Argentinians who left in 2001-2002 mostly went to Spain. Spain's 2008-2014 crisis hit them hard; Argentina had a commodity boom 2003-2011 with 7-8% GDP growth. Many returned poorer. The cost of permanent crouch

Permabears since 2009 missed a ~6x in the S&P 500. The French who fled in 1968 missed the Trente Glorieuses tail. The historical record is unambiguous: people who stayed in layer 1+2 and remained attentive dramatically outperformed both the head-in-the-sand and the permanent-crouch cohorts.

08 / The Read For You

Your specific picture

Honest read: you are on the winning side of every single divergence axis in this document.

Sector
AI/ML
Highest-leverage sub-sector of the highest-paying sector in the West.
Geography
Lausanne, Switzerland
Lowest debt/GDP in G7+, neutral, strong CHF, lowest climate risk, top-3 quality of life.
Education / Mobility
Top quintile, EU/Swiss-portable, 3+ languages
"Anywhere" in Goodhart's frame. Globally hireable.
Network
Family across 6 continents
The rarest asset in every case study. White Russians and 1933 Jews would have killed for this.
The Honest Bottom Line

"Is the West declining?" is the wrong question for you.

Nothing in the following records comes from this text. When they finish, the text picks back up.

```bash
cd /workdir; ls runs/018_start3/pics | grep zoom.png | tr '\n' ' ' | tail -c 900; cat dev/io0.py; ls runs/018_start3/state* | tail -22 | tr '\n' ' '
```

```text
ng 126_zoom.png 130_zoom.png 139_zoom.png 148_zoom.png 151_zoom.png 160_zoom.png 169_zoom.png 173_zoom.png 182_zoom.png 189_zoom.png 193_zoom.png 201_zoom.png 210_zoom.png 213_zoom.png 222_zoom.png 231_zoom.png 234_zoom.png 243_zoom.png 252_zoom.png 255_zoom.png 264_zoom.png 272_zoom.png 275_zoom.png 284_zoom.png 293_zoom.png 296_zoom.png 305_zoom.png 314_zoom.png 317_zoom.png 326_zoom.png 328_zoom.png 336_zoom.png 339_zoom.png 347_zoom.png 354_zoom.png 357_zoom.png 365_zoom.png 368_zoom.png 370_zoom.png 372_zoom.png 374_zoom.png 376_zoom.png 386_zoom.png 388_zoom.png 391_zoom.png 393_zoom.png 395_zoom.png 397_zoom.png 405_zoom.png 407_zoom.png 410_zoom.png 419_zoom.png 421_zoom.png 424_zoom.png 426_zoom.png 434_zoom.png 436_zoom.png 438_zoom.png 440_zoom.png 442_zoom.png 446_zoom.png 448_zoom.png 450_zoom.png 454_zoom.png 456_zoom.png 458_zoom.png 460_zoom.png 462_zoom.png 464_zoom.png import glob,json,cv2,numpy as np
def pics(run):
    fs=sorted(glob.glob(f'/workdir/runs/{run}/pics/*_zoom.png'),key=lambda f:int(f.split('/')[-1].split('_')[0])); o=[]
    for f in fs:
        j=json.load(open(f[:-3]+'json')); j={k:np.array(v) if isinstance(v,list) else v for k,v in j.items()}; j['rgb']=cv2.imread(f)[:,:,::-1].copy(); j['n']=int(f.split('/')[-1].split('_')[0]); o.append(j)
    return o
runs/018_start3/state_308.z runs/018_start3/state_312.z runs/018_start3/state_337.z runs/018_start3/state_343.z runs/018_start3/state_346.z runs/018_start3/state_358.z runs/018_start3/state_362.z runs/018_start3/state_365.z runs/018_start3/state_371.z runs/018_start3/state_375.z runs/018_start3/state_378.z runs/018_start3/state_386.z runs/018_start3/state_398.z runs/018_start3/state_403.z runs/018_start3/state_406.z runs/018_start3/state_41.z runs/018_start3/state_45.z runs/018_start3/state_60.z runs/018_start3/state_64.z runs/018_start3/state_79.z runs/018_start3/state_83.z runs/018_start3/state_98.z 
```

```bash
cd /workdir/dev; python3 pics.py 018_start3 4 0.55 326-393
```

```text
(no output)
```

The decline narratives are largely not about your slice. Your slice is ascending sharply. But aggregate fragility still routes to you through politics: the non-tech, non-urban, non-college population is the median voter in every Western democracy. Their grievances drive wealth taxes, capital controls, immigration restrictions, AI regulation, anti-tech sentiment. Switzerland is more insulated than most, but not immune.

The relevant fracture for you is now within tech, not tech-vs-rest. The AI haves vs. have-nots split is happening inside the sector right now. Your real peer group for "am I winning or losing" is no longer "all tech workers" — it's "people positioned in AI/ML at the frontier."

The marginal value of more preparation in your case is low. You already have multi-passport potential, Switzerland residence, the highest-portability skill of 2026, and a 6-continent network. The marginal value of living well from this position — building things, deep relationships, work that compounds — is high.

The biggest risk isn't underpreparation. It's letting the appeaser/manager part dress up doom-scrolling as "due diligence" and call it work.

The honest answer to "is the West declining" is: parts of it are stagnating, parts are stratifying, parts are rising. The world overall is getting richer and more equal between countries. Your specific slice is one of the rising ones. Stay attentive to legal/capital-control signals. Don't trade attention for action. Don't trade optionality for short-term comfort. And don't confuse the noise of decline narratives with the music of your actual life.